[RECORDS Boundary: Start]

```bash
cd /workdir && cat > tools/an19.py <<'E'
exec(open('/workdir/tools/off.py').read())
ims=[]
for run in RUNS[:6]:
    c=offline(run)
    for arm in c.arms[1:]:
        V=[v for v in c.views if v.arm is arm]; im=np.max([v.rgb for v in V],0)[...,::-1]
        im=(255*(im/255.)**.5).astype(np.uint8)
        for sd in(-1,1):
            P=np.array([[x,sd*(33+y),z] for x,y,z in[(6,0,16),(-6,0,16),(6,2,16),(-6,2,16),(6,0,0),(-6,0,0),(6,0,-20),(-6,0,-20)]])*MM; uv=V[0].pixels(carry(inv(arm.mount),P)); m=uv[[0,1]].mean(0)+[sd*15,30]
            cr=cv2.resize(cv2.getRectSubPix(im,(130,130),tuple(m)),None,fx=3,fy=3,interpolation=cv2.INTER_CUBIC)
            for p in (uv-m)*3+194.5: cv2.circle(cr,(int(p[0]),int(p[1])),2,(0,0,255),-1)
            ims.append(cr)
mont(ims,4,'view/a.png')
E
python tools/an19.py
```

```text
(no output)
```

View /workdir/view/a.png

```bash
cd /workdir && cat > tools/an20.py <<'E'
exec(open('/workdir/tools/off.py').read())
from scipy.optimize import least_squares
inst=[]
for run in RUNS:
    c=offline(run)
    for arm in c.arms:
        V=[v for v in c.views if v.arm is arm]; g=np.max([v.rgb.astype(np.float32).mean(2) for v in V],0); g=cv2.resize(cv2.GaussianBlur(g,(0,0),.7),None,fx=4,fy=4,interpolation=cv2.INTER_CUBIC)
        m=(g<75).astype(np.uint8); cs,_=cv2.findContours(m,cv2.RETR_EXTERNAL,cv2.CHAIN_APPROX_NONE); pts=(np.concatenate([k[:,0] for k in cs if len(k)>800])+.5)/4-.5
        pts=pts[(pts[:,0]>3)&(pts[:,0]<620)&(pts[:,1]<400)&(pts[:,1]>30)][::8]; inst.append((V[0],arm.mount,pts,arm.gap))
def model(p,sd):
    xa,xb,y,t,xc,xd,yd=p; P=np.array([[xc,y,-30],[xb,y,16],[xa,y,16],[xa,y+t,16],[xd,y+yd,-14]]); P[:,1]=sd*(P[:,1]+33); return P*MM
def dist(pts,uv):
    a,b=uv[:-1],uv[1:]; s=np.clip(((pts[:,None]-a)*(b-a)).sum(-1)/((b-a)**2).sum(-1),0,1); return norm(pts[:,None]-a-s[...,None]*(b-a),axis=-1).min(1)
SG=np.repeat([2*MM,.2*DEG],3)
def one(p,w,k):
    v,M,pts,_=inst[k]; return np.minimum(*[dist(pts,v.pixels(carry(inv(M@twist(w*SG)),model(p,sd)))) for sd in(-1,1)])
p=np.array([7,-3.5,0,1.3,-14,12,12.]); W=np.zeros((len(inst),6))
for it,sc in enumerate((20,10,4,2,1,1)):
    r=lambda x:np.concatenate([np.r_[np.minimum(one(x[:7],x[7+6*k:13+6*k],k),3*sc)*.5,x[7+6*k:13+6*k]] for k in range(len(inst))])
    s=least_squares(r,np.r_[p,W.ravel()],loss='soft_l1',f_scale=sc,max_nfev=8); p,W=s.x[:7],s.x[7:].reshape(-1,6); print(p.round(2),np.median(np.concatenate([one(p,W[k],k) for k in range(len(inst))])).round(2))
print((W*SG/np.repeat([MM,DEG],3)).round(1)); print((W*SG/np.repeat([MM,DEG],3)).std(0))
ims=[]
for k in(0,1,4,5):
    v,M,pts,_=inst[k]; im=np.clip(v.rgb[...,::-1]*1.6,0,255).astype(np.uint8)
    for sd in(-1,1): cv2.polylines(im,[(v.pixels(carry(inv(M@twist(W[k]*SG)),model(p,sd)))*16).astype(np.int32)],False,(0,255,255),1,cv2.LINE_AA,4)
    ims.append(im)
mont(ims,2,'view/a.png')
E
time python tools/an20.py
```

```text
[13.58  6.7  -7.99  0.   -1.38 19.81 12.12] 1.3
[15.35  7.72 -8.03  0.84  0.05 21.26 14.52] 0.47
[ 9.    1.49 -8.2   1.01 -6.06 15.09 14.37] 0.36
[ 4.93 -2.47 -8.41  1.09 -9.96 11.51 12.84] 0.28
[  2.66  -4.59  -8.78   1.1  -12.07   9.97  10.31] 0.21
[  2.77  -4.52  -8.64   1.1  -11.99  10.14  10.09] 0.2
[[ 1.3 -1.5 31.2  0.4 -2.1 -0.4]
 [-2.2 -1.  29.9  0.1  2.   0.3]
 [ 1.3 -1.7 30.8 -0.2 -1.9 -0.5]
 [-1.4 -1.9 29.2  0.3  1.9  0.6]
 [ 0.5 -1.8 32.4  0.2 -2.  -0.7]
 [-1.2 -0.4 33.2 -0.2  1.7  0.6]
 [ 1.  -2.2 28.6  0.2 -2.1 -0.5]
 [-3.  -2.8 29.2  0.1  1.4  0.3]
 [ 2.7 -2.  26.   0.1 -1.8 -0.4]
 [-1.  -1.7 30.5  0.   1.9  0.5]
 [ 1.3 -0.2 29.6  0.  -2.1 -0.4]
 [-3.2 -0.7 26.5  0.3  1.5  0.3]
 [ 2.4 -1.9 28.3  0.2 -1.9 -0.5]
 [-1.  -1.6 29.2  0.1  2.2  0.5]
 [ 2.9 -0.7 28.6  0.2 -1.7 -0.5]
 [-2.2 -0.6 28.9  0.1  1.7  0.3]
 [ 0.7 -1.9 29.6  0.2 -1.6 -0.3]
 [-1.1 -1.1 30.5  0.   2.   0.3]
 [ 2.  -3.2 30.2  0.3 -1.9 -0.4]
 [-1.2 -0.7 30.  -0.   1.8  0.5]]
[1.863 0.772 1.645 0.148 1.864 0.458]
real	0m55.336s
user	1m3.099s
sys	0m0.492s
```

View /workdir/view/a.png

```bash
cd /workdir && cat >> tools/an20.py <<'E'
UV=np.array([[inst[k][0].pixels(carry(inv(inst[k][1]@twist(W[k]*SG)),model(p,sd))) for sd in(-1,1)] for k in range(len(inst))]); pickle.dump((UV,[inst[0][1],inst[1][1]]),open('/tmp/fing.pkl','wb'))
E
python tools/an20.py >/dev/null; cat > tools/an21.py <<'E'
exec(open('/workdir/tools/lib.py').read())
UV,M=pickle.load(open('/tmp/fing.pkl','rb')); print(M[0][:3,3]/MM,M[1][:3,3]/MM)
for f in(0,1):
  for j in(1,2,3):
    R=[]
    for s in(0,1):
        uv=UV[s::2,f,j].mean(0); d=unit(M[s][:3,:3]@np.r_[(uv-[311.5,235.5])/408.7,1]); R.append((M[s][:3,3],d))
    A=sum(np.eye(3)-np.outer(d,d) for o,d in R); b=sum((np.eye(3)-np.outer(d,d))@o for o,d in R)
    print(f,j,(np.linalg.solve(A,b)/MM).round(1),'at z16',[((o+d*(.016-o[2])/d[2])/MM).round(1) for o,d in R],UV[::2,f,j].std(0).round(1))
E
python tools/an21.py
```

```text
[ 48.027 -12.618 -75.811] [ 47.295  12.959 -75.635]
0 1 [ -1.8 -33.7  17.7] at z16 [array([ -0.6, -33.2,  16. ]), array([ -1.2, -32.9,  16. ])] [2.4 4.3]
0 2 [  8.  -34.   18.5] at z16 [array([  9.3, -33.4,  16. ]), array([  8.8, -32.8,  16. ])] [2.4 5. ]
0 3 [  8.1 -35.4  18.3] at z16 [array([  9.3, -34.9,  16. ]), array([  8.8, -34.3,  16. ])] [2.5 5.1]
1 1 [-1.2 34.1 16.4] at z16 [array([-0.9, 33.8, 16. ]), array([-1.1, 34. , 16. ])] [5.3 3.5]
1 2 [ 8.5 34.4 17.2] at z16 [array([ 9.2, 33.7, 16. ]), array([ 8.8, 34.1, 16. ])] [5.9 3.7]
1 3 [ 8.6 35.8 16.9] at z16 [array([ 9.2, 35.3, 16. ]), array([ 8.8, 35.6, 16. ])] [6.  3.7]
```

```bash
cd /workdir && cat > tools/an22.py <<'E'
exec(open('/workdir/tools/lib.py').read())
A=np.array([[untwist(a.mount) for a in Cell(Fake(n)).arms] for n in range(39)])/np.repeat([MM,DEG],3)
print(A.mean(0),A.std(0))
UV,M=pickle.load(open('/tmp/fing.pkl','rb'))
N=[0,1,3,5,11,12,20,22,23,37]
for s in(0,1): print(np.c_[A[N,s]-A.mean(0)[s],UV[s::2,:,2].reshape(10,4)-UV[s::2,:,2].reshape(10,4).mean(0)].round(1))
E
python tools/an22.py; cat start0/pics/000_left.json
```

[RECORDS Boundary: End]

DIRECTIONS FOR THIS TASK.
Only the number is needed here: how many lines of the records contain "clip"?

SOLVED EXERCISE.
2